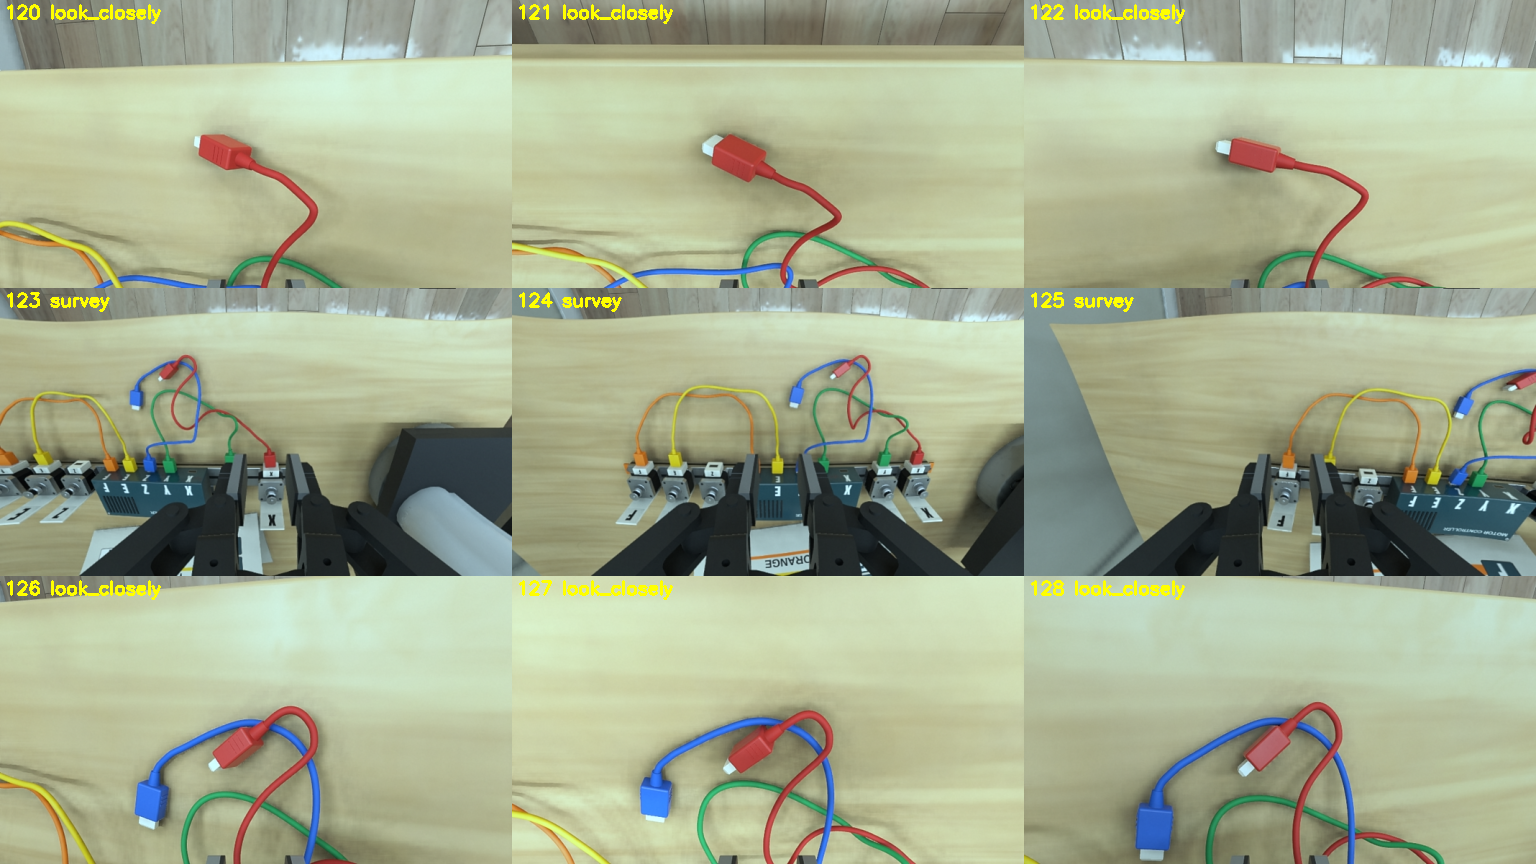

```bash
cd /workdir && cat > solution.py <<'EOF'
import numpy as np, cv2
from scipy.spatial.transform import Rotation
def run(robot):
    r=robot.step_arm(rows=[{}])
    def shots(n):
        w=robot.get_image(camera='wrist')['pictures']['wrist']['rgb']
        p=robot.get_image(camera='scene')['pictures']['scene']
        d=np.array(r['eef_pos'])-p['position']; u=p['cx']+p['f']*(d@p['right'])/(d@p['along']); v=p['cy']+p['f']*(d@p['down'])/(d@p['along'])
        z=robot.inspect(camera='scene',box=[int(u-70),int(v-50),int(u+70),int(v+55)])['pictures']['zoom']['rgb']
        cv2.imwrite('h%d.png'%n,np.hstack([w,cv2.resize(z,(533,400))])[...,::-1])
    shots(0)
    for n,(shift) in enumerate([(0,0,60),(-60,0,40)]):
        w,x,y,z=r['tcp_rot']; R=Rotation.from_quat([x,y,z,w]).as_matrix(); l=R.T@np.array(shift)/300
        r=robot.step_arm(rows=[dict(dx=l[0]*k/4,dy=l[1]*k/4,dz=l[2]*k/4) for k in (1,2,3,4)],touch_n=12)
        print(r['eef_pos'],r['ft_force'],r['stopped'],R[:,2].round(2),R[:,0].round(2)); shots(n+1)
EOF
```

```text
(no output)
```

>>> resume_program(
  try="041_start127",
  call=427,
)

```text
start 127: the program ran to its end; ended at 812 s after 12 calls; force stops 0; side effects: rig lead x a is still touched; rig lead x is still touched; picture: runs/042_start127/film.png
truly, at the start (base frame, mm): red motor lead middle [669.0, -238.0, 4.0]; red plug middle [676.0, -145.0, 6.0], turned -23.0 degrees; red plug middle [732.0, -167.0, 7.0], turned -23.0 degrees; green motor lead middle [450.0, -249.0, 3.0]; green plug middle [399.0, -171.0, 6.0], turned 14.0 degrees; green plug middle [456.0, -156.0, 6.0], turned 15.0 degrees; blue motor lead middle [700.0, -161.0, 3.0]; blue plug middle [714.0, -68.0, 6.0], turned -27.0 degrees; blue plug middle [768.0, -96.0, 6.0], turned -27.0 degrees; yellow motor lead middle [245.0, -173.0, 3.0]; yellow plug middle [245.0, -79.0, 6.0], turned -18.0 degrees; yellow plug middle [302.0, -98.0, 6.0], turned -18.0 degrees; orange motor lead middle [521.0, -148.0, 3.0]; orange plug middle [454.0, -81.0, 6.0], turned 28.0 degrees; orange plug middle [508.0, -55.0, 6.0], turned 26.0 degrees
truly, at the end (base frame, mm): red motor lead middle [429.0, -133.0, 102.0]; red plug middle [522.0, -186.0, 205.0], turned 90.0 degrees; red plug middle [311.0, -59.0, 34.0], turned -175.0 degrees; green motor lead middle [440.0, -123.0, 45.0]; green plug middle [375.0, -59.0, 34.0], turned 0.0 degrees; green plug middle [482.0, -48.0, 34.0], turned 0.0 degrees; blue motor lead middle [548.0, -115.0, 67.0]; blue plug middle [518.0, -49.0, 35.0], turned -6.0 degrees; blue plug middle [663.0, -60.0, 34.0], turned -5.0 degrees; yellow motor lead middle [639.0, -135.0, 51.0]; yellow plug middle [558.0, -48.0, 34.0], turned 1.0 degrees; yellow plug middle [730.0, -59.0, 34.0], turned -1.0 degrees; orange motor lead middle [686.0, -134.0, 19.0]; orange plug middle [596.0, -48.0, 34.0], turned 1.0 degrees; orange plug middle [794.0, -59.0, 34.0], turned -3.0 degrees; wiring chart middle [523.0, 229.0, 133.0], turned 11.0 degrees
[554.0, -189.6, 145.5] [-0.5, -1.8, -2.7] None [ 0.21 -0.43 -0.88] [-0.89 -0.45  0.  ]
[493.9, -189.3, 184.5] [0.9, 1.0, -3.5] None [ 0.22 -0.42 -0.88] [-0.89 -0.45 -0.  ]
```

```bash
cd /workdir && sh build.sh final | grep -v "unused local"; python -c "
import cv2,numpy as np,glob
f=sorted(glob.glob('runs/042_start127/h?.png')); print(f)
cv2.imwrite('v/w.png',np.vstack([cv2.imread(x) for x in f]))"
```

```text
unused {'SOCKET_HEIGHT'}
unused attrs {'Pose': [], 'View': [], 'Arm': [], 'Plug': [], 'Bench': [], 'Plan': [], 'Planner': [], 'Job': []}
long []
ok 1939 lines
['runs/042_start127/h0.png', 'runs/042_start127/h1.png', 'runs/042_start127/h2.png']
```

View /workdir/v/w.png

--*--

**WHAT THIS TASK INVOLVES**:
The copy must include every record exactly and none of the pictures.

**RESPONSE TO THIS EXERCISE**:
```bash
cd /workdir && cat > solution.py <<'EOF'
import numpy as np, cv2
from scipy.spatial.transform import Rotation
def run(robot):
    r=robot.step_arm(rows=[{}])
    def shots(n):
        w=robot.get_image(camera='wrist')['pictures']['wrist']['rgb']
        p=robot.get_image(camera='scene')['pictures']['scene']
        d=np.array(r['eef_pos'])-p['position']; u=p['cx']+p['f']*(d@p['right'])/(d@p['along']); v=p['cy']+p['f']*(d@p['down'])/(d@p['along'])
        z=robot.inspect(camera='scene',box=[int(u-70),int(v-50),int(u+70),int(v+55)])['pictures']['zoom']['rgb']
        cv2.imwrite('h%d.png'%n,np.hstack([w,cv2.resize(z,(533,400))])[...,::-1])
    shots(0)
    for n,(shift) in enumerate([(0,0,60),(-60,0,40)]):
        w,x,y,z=r['tcp_rot']; R=Rotation.from_quat([x,y,z,w]).as_matrix(); l=R.T@np.array(shift)/300
        r=robot.step_arm(rows=[dict(dx=l[0]*k/4,dy=l[1]*k/4,dz=l[2]*k/4) for k in (1,2,3,4)],touch_n=12)
        print(r['eef_pos'],r['ft_force'],r['stopped'],R[:,2].round(2),R[:,0].round(2)); shots(n+1)
EOF
```

```text
(no output)
```

>>> resume_program(
  try="041_start127",
  call=427,
)

```text
start 127: the program ran to its end; ended at 812 s after 12 calls; force stops 0; side effects: rig lead x a is still touched; rig lead x is still touched; picture: runs/042_start127/film.png
truly, at the start (base frame, mm): red motor lead middle [669.0, -238.0, 4.0]; red plug middle [676.0, -145.0, 6.0], turned -23.0 degrees; red plug middle [732.0, -167.0, 7.0], turned -23.0 degrees; green motor lead middle [450.0, -249.0, 3.0]; green plug middle [399.0, -171.0, 6.0], turned 14.0 degrees; green plug middle [456.0, -156.0, 6.0], turned 15.0 degrees; blue motor lead middle [700.0, -161.0, 3.0]; blue plug middle [714.0, -68.0, 6.0], turned -27.0 degrees; blue plug middle [768.0, -96.0, 6.0], turned -27.0 degrees; yellow motor lead middle [245.0, -173.0, 3.0]; yellow plug middle [245.0, -79.0, 6.0], turned -18.0 degrees; yellow plug middle [302.0, -98.0, 6.0], turned -18.0 degrees; orange motor lead middle [521.0, -148.0, 3.0]; orange plug middle [454.0, -81.0, 6.0], turned 28.0 degrees; orange plug middle [508.0, -55.0, 6.0], turned 26.0 degrees
truly, at the end (base frame, mm): red motor lead middle [429.0, -133.0, 102.0]; red plug middle [522.0, -186.0, 205.0], turned 90.0 degrees; red plug middle [311.0, -59.0, 34.0], turned -175.0 degrees; green motor lead middle [440.0, -123.0, 45.0]; green plug middle [375.0, -59.0, 34.0], turned 0.0 degrees; green plug middle [482.0, -48.0, 34.0], turned 0.0 degrees; blue motor lead middle [548.0, -115.0, 67.0]; blue plug middle [518.0, -49.0, 35.0], turned -6.0 degrees; blue plug middle [663.0, -60.0, 34.0], turned -5.0 degrees; yellow motor lead middle [639.0, -135.0, 51.0]; yellow plug middle [558.0, -48.0, 34.0], turned 1.0 degrees; yellow plug middle [730.0, -59.0, 34.0], turned -1.0 degrees; orange motor lead middle [686.0, -134.0, 19.0]; orange plug middle [596.0, -48.0, 34.0], turned 1.0 degrees; orange plug middle [794.0, -59.0, 34.0], turned -3.0 degrees; wiring chart middle [523.0, 229.0, 133.0], turned 11.0 degrees
[554.0, -189.6, 145.5] [-0.5, -1.8, -2.7] None [ 0.21 -0.43 -0.88] [-0.89 -0.45  0.  ]
[493.9, -189.3, 184.5] [0.9, 1.0, -3.5] None [ 0.22 -0.42 -0.88] [-0.89 -0.45 -0.  ]
```

```bash
cd /workdir && sh build.sh final | grep -v "unused local"; python -c "
import cv2,numpy as np,glob
f=sorted(glob.glob('runs/042_start127/h?.png')); print(f)
cv2.imwrite('v/w.png',np.vstack([cv2.imread(x) for x in f]))"
```

```text
unused {'SOCKET_HEIGHT'}
unused attrs {'Pose': [], 'View': [], 'Arm': [], 'Plug': [], 'Bench': [], 'Plan': [], 'Planner': [], 'Job': []}
long []
ok 1939 lines
['runs/042_start127/h0.png', 'runs/042_start127/h1.png', 'runs/042_start127/h2.png']
```

View /workdir/v/w.png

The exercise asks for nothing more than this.